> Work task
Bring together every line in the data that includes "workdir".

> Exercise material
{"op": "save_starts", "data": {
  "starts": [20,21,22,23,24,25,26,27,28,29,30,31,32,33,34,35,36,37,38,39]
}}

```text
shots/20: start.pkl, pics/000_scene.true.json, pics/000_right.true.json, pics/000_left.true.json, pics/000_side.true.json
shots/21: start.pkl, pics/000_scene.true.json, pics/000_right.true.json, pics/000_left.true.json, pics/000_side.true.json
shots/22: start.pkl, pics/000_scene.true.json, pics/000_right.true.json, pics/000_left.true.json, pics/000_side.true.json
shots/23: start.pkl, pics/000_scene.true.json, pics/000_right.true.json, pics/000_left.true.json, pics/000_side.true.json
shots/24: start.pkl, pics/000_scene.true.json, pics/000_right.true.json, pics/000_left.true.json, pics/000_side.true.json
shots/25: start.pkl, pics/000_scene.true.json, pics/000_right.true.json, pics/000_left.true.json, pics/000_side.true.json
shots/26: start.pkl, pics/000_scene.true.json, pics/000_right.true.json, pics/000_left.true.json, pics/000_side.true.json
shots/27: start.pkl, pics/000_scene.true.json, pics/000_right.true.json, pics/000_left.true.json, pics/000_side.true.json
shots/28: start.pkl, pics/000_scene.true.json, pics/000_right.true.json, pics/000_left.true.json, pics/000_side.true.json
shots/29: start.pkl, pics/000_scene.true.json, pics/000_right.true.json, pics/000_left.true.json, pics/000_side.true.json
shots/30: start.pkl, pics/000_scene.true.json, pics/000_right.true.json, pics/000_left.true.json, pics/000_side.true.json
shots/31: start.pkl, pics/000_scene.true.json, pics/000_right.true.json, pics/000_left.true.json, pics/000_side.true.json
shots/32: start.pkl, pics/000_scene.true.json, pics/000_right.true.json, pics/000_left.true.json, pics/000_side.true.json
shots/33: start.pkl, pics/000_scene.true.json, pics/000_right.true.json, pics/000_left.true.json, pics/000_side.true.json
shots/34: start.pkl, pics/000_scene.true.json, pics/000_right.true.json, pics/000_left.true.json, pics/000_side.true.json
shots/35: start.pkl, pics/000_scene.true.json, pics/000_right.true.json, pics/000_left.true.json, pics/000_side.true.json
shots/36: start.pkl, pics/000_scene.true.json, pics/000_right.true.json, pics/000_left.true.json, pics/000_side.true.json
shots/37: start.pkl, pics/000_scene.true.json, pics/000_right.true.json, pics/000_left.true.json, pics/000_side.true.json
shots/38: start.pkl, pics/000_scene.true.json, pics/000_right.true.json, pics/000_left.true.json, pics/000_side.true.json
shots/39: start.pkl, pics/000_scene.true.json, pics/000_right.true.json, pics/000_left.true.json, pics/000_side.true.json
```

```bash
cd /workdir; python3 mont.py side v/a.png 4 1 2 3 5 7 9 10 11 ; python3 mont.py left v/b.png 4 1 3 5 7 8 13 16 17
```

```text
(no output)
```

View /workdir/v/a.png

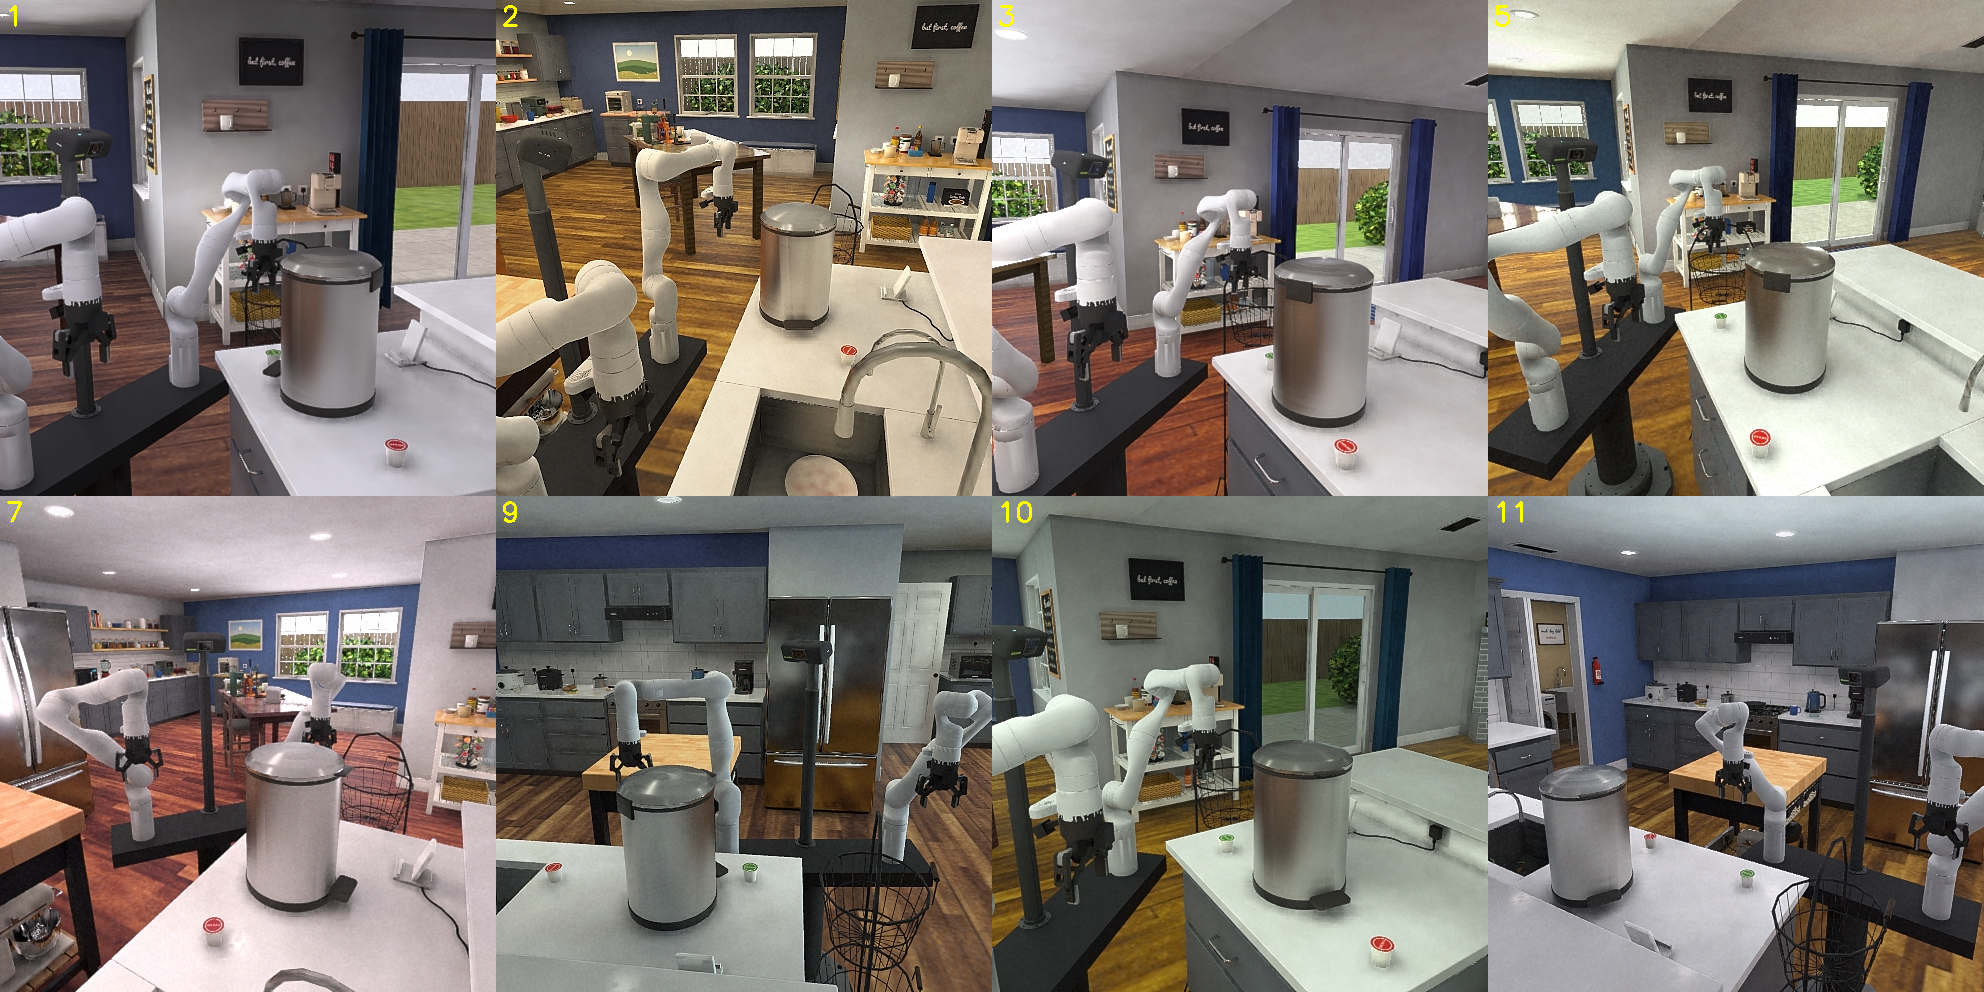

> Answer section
cd /workdir; python3 mont.py side v/a.png 4 1 2 3 5 7 9 10 11 ; python3 mont.py left v/b.png 4 1 3 5 7 8 13 16 17
View /workdir/v/a.png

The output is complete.